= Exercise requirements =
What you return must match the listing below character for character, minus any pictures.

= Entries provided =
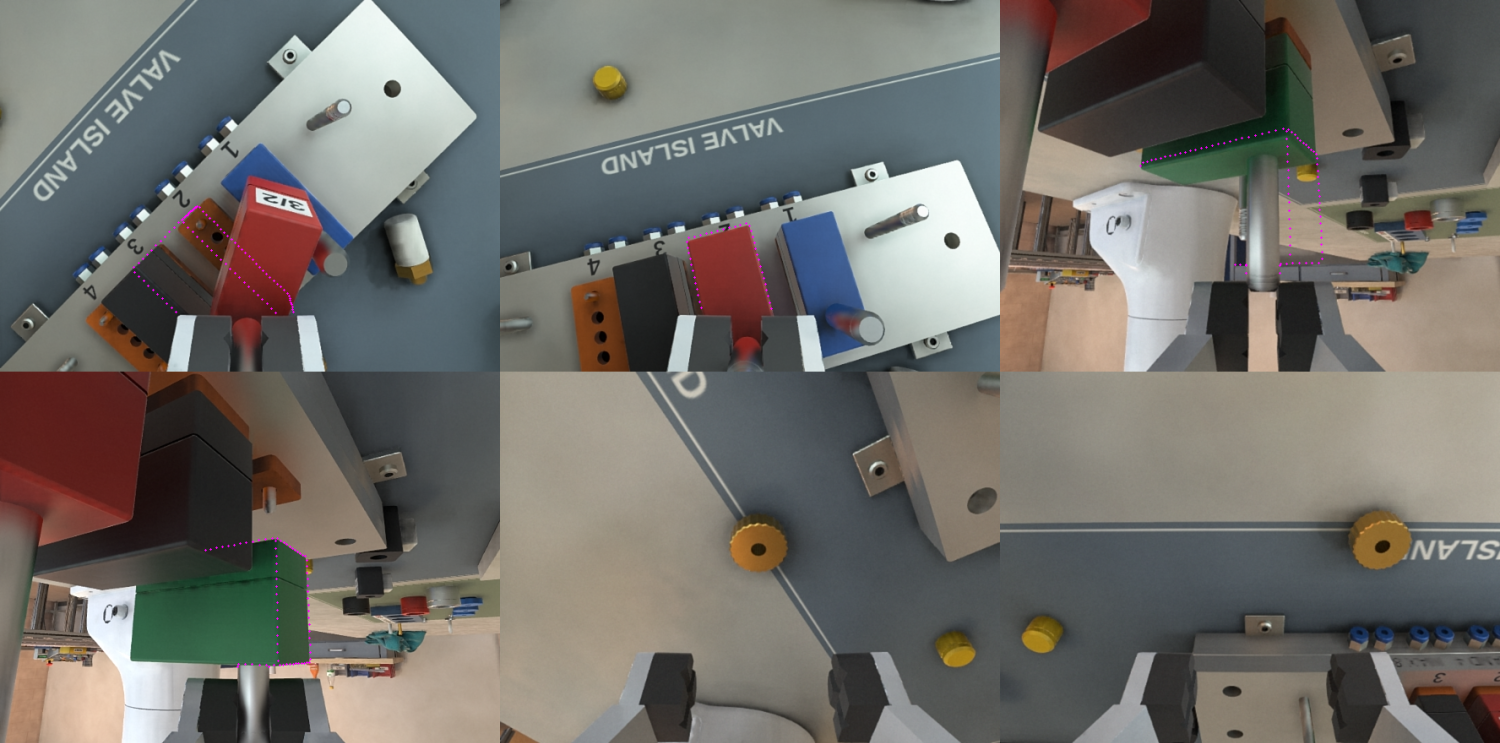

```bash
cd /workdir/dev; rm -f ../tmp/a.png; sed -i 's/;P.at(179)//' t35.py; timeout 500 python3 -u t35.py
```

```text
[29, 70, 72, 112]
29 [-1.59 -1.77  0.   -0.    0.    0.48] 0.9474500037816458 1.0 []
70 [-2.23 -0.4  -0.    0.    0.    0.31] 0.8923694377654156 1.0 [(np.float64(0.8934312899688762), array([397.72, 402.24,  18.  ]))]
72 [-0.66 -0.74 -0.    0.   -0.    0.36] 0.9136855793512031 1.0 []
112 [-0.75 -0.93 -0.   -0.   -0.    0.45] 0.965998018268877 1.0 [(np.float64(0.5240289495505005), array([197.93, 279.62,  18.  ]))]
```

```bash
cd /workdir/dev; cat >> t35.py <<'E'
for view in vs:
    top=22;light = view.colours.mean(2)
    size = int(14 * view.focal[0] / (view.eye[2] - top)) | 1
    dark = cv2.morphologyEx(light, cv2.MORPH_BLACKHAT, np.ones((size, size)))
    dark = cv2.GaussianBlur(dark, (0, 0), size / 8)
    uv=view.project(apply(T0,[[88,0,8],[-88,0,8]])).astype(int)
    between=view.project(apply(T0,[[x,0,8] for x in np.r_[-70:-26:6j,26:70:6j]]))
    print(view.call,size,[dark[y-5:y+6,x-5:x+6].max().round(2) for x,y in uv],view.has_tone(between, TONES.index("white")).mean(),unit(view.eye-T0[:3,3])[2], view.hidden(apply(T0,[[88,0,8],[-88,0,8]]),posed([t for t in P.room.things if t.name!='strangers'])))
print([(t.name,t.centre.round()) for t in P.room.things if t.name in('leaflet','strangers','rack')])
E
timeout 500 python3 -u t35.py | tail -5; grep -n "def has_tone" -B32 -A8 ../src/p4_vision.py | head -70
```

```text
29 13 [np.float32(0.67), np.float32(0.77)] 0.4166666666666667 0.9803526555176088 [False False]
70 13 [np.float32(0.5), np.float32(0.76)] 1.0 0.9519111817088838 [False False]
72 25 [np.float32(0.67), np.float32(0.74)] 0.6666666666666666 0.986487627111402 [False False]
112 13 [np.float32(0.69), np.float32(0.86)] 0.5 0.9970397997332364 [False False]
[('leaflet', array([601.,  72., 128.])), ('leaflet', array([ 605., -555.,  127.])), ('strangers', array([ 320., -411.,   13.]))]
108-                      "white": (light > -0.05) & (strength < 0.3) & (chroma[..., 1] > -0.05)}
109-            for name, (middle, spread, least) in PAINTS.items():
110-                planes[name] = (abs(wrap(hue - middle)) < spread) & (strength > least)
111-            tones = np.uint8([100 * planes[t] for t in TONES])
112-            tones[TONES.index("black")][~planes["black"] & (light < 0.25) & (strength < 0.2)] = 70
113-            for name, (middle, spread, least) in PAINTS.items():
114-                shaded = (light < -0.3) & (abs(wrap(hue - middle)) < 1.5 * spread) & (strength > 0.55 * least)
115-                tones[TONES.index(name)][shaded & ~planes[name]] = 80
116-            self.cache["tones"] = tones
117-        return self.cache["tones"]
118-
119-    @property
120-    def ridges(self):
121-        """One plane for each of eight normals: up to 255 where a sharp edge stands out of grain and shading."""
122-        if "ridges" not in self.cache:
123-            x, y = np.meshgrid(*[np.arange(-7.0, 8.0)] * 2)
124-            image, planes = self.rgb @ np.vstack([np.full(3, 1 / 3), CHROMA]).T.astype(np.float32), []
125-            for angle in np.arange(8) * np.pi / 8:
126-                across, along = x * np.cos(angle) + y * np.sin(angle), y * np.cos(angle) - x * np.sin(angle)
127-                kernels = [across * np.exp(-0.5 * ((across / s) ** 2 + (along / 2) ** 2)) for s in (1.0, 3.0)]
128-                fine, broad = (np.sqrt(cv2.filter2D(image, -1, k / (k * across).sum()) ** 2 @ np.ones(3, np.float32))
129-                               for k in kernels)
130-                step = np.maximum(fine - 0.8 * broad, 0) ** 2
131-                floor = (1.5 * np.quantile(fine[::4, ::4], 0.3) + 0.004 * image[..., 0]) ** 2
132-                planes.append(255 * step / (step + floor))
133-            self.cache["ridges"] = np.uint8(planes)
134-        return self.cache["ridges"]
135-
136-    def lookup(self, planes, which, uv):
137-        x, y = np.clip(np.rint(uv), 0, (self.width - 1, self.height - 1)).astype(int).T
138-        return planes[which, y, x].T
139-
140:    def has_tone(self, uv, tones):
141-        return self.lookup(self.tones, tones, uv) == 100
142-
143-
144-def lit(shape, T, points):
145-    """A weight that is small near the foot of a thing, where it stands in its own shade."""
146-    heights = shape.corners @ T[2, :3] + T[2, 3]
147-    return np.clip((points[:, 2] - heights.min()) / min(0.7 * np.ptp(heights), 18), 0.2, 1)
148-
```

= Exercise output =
```bash
cd /workdir/dev; rm -f ../tmp/a.png; sed -i 's/;P.at(179)//' t35.py; timeout 500 python3 -u t35.py
```

```text
[29, 70, 72, 112]
29 [-1.59 -1.77  0.   -0.    0.    0.48] 0.9474500037816458 1.0 []
70 [-2.23 -0.4  -0.    0.    0.    0.31] 0.8923694377654156 1.0 [(np.float64(0.8934312899688762), array([397.72, 402.24,  18.  ]))]
72 [-0.66 -0.74 -0.    0.   -0.    0.36] 0.9136855793512031 1.0 []
112 [-0.75 -0.93 -0.   -0.   -0.    0.45] 0.965998018268877 1.0 [(np.float64(0.5240289495505005), array([197.93, 279.62,  18.  ]))]
```

```bash
cd /workdir/dev; cat >> t35.py <<'E'
for view in vs:
    top=22;light = view.colours.mean(2)
    size = int(14 * view.focal[0] / (view.eye[2] - top)) | 1
    dark = cv2.morphologyEx(light, cv2.MORPH_BLACKHAT, np.ones((size, size)))
    dark = cv2.GaussianBlur(dark, (0, 0), size / 8)
    uv=view.project(apply(T0,[[88,0,8],[-88,0,8]])).astype(int)
    between=view.project(apply(T0,[[x,0,8] for x in np.r_[-70:-26:6j,26:70:6j]]))
    print(view.call,size,[dark[y-5:y+6,x-5:x+6].max().round(2) for x,y in uv],view.has_tone(between, TONES.index("white")).mean(),unit(view.eye-T0[:3,3])[2], view.hidden(apply(T0,[[88,0,8],[-88,0,8]]),posed([t for t in P.room.things if t.name!='strangers'])))
print([(t.name,t.centre.round()) for t in P.room.things if t.name in('leaflet','strangers','rack')])
E
timeout 500 python3 -u t35.py | tail -5; grep -n "def has_tone" -B32 -A8 ../src/p4_vision.py | head -70
```

```text
29 13 [np.float32(0.67), np.float32(0.77)] 0.4166666666666667 0.9803526555176088 [False False]
70 13 [np.float32(0.5), np.float32(0.76)] 1.0 0.9519111817088838 [False False]
72 25 [np.float32(0.67), np.float32(0.74)] 0.6666666666666666 0.986487627111402 [False False]
112 13 [np.float32(0.69), np.float32(0.86)] 0.5 0.9970397997332364 [False False]
[('leaflet', array([601.,  72., 128.])), ('leaflet', array([ 605., -555.,  127.])), ('strangers', array([ 320., -411.,   13.]))]
108-                      "white": (light > -0.05) & (strength < 0.3) & (chroma[..., 1] > -0.05)}
109-            for name, (middle, spread, least) in PAINTS.items():
110-                planes[name] = (abs(wrap(hue - middle)) < spread) & (strength > least)
111-            tones = np.uint8([100 * planes[t] for t in TONES])
112-            tones[TONES.index("black")][~planes["black"] & (light < 0.25) & (strength < 0.2)] = 70
113-            for name, (middle, spread, least) in PAINTS.items():
114-                shaded = (light < -0.3) & (abs(wrap(hue - middle)) < 1.5 * spread) & (strength > 0.55 * least)
115-                tones[TONES.index(name)][shaded & ~planes[name]] = 80
116-            self.cache["tones"] = tones
117-        return self.cache["tones"]
118-
119-    @property
120-    def ridges(self):
121-        """One plane for each of eight normals: up to 255 where a sharp edge stands out of grain and shading."""
122-        if "ridges" not in self.cache:
123-            x, y = np.meshgrid(*[np.arange(-7.0, 8.0)] * 2)
124-            image, planes = self.rgb @ np.vstack([np.full(3, 1 / 3), CHROMA]).T.astype(np.float32), []
125-            for angle in np.arange(8) * np.pi / 8:
126-                across, along = x * np.cos(angle) + y * np.sin(angle), y * np.cos(angle) - x * np.sin(angle)
127-                kernels = [across * np.exp(-0.5 * ((across / s) ** 2 + (along / 2) ** 2)) for s in (1.0, 3.0)]
128-                fine, broad = (np.sqrt(cv2.filter2D(image, -1, k / (k * across).sum()) ** 2 @ np.ones(3, np.float32))
129-                               for k in kernels)
130-                step = np.maximum(fine - 0.8 * broad, 0) ** 2
131-                floor = (1.5 * np.quantile(fine[::4, ::4], 0.3) + 0.004 * image[..., 0]) ** 2
132-                planes.append(255 * step / (step + floor))
133-            self.cache["ridges"] = np.uint8(planes)
134-        return self.cache["ridges"]
135-
136-    def lookup(self, planes, which, uv):
137-        x, y = np.clip(np.rint(uv), 0, (self.width - 1, self.height - 1)).astype(int).T
138-        return planes[which, y, x].T
139-
140:    def has_tone(self, uv, tones):
141-        return self.lookup(self.tones, tones, uv) == 100
142-
143-
144-def lit(shape, T, points):
145-    """A weight that is small near the foot of a thing, where it stands in its own shade."""
146-    heights = shape.corners @ T[2, :3] + T[2, 3]
147-    return np.clip((points[:, 2] - heights.min()) / min(0.7 * np.ptp(heights), 18), 0.2, 1)
148-
```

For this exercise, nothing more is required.